Inflation has soared by 6.8 percent over the past year, the highest level in nearly 40 years. Republicans have repeatedly pointed to inflation as a major economic problem, arguing that approving Biden’s $1.7 trillion social and climate spending bill will exacerbate the problem. However, 56 economists pushed back against these concerns in a public statement released Friday.

“Congress can alleviate some of the strain caused by inflation by passing the Build Back Better Act, which will lower everyday costs for families, including child care, health care, utility bills, prescription drugs, and education,” the economists wrote in the statement, which was emailed to Newsweek.

“These investments, combined with the Build Back Better Act’s tax credits for the middle class, will help allow families to keep more money in their pockets,” the statement added.

“Overall, the Build Back Better Act will foster a more equitable, sustainable economy by creating millions of jobs, lowering costs, and cutting taxes for American families,” the economists concluded, urging Congress to pass the legislation.

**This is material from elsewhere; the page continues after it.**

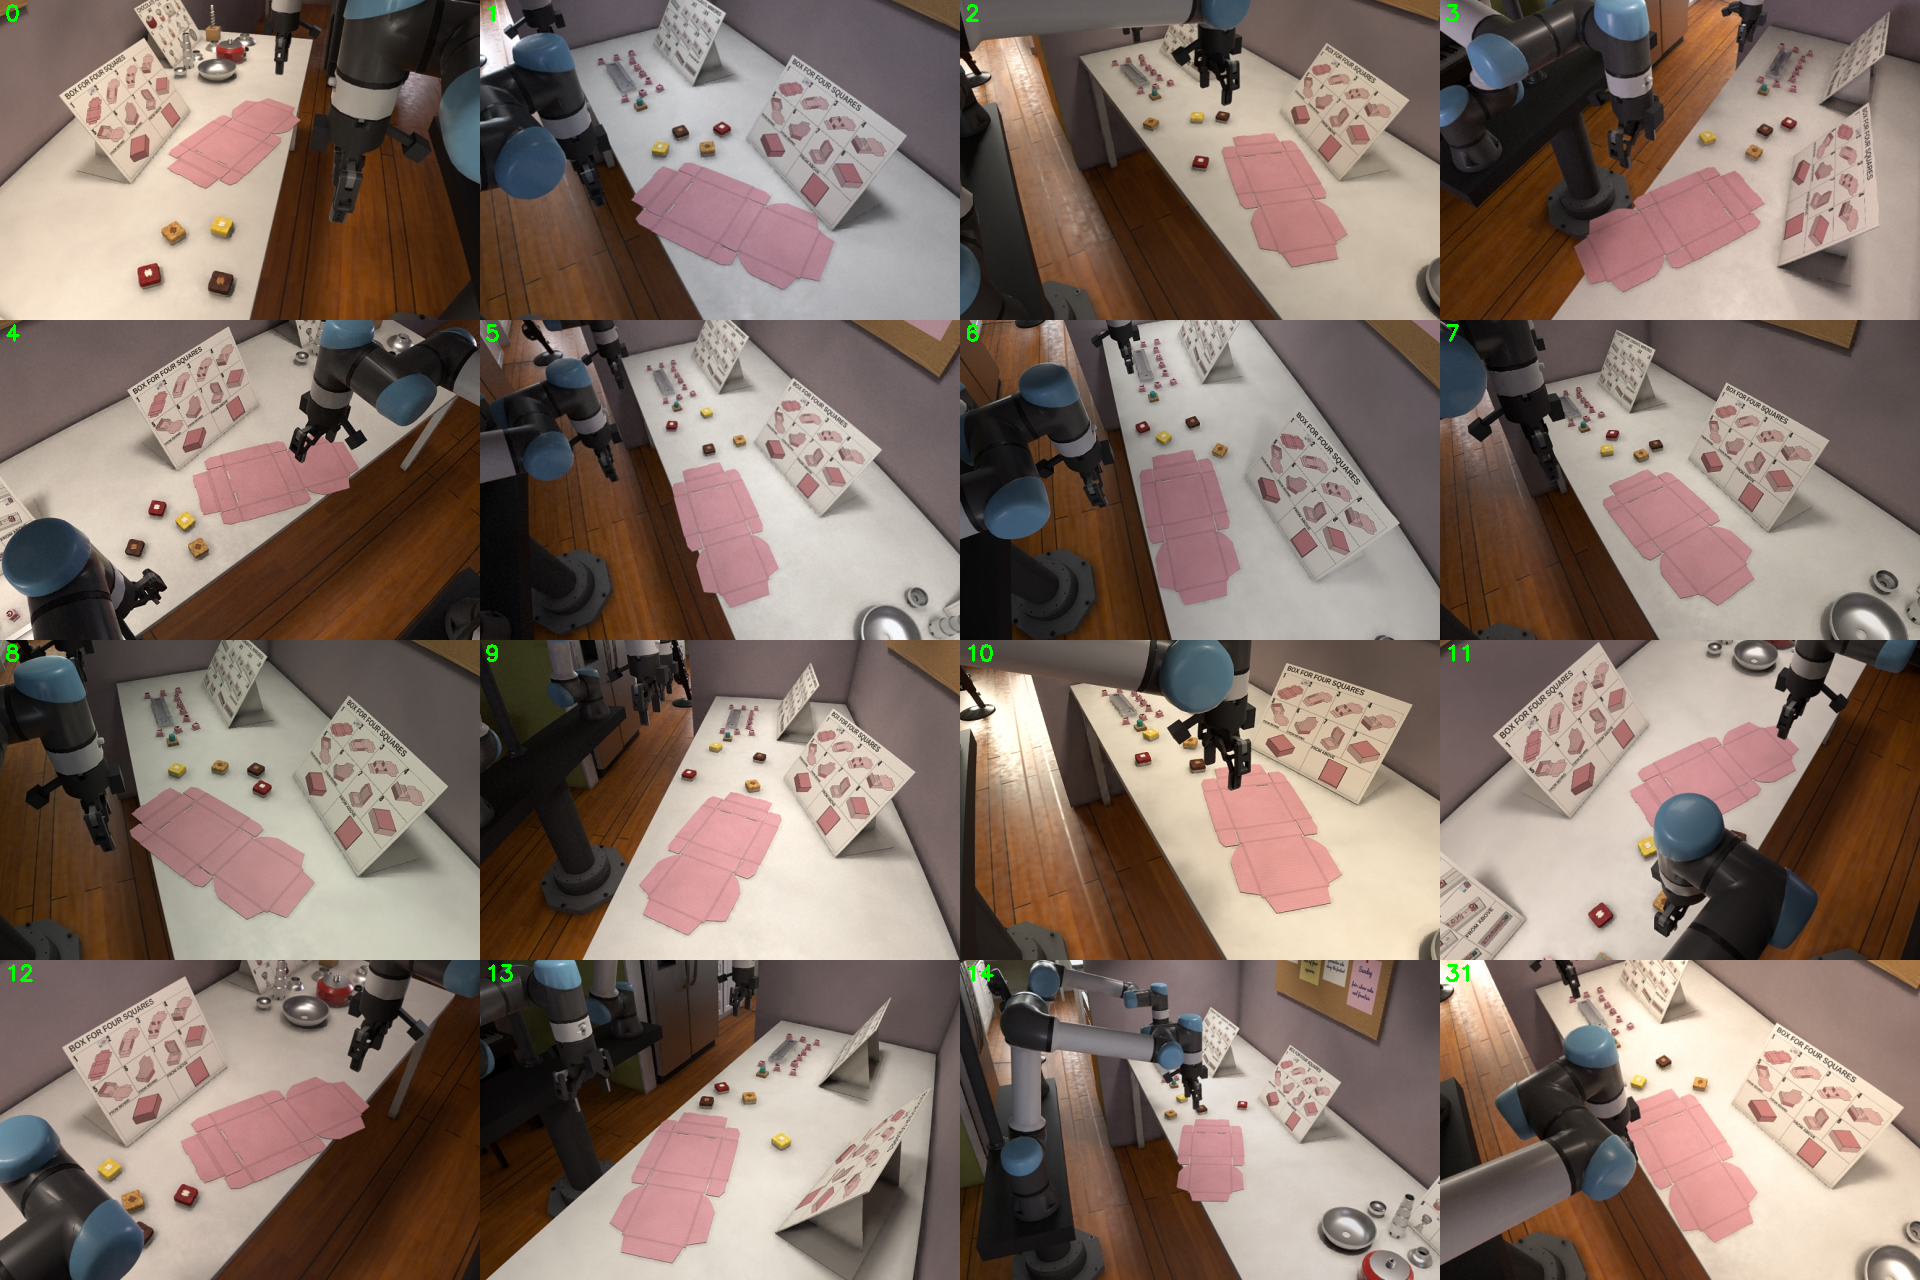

Among the statement’s signatories were Alan Blinder, former vice chairman of the Board of Governors of the Federal Reserve, and Elgie Holstein, former special assistant to the president for economic policy at the White House National Economic Council. Previously, top U.S. ratings agencies have said they don’t anticipate Build Back Better will negatively affect inflation.

“The bills do not add to inflation pressures, as the policies help to lift long-term economic growth via stronger productivity and labor force growth, and thus take the edge off of inflation,” Mark Zandi, chief economist at Moody’s Analytics, told Reuters in mid-November.

Charles Seville, senior director and Americas Sovereigns team co-head at Fitch Ratings, told Reuters that the legislation “will neither boost nor quell inflation much in the short run.”

In September, a group of 15 Nobel Prize-winning economists said that Biden’s agenda would “ease” inflation. “Because this agenda invests in long-term economic capacity and will enhance the ability of more Americans to participate productively in the economy, it will ease longer-term inflationary pressures,” they wrote in an open letter.

The Build Back Better Act was approved by the House of Representatives in November in a party-line vote. No Republicans supported the legislation, and one Democrat—Representative Jared Golden of Maine—voted against it.

Whether the bill will be approved in the evenly split Senate is not certain. Senate Majority Leader Chuck Schumer, a New York Democrat, has repeatedly said he aims to pass the bill this month—before the end of the year. But moderate Democratic Senators Kyrsten Sinema of Arizona and Joe Manchin of West Virginia have yet to give their stamp of approval. Negotiations are ongoing, and the final text of the legislation has not been released.

Manchin has repeatedly raised concerns about inflation to explain his qualms about supporting the Build Back Better package.

“The unknown [of inflation] we’re facing today is much greater than the need that people believe in this aspirational bill that we’re looking at, and we’ve got to make sure we get this right,” Manchin said Tuesday during a Wall Street Journal CEO Council Summit. “We just can’t continue to flood the market [with money], as we’ve done.”

If passed and signed into law, the Build Back Better Act would extend the popular Child Tax Credit approved as part of Biden’s American Rescue Plan in March. It would also address the high cost of prescriptions drugs, expand Medicare to cover hearing aids, boost options for lower-income Americans to purchase health insurance through Medicaid and provide new child care subsidies, among other priorities.